後日談
夫に対する愛情を失ったために、たとえ夫を苦しませるような事態に至ることになったとしても、私の心が痛むことはなくなった。
ゆえに、私は夫と義母の関係を公のものとすることにした。
だが、それは単純に近所の人間に夫と義母が身体を重ねている写真を送りつけるのではなく、不特定多数の人間が目にすることができる場所に、二人の関係や、愛し合っている現場の写真と映像を掲載したのである。
近所に写真をばらまくだけならばともかく、不特定多数の人間が目にすることができる場所に流出してしまったものは、無かったことにすることはできない。
これによって、夫と義母はどのような場所へと逃げようとも、その関係性に後ろ指をさされるようになったのだ。

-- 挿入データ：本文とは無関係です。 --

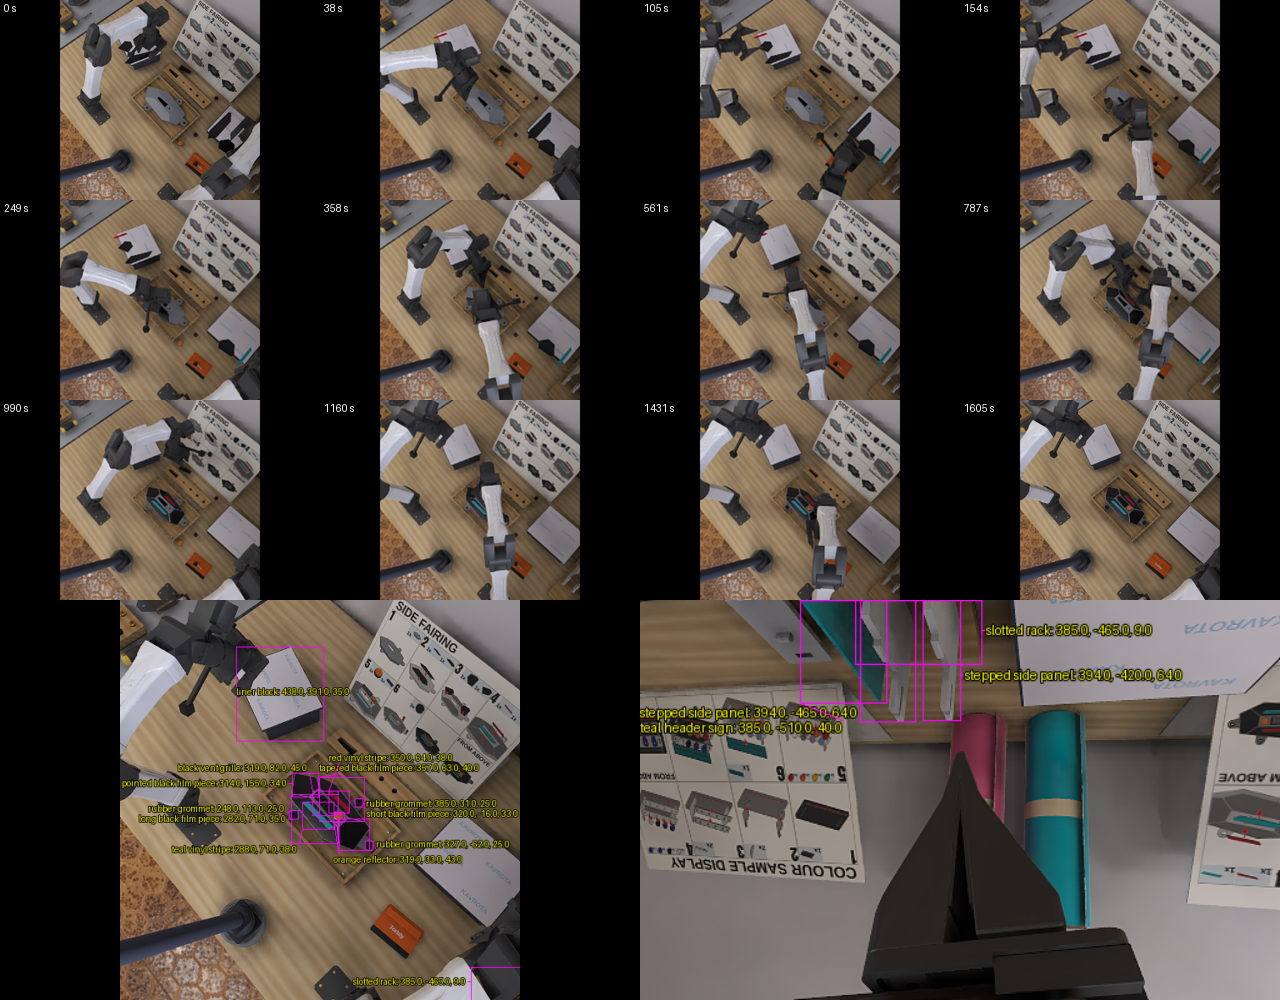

報道されたところによると、何処へ逃げても同じならば、何処で何をしたところで同じだとばかりに、公共の場所で堂々と愛し合ったことによって、夫と義母は制服姿の人間に連行されたらしい。
その話を知ったとき、私は腹を抱えた。
***
友人である彼女を失って以来、私は他者と接触することを止めた。
何故なら、他者を信ずることができなくなってしまったからである。
友人でありながら、己の身勝手な思考のために私の生命を奪った彼女や、私が心から愛しているということを知りながらも、私のことを自身が義母と肉体関係を持ち続けるための道具としてしか見ていなかった夫など、私の周囲には、自身を第一としているために私のことを利用する人間ばかりが存在していたために、そのように考えてしまうようになったことは、仕方の無いことだろう。
だからこそ、私は誰とも親しくすることなく、黙々と仕事をこなす毎日を過ごしていた。
私と関わりを持とうとして近付いてきた人間は多かったが、私は全ての人間を拒絶した。
誰彼無しに強い口調で追い返していたために、私は他者から避けられるようになっていたのだが、それで良かった。
誰でも秘密を抱えているだろうが、そのために私が利用されてしまうことを避けられるのならば、孤独なままで構わなかったのである。
ただ、申し訳なさを覚えている相手が存在していた。
それは、私の記憶の中に存在している、子どものことである。
私が夫との関係を断絶することが無ければ、何時の日か再会することもできただろうが、それが叶うことはない。
たとえ再び過去に戻ることができたとしても、私が夫を愛することはないために、私の子どもは、私の記憶の中以外では存在することができなくなってしまったのだ。
それは、誕生していたはずの生命を奪ったということに他ならない。
つまりは、私もまた、罪深い人間なのだ。
彼女のように、死を以て罪を償うことも可能だろうが、私がこの世を去ることは、記憶の中に存在している子どももまた、姿を消してしまうことになる。
ゆえに、私は何があろうとも、一秒でも長く生きなければならなかった。
それだけが、私に出来る、子どもに対する唯一の罪滅ぼしなのである。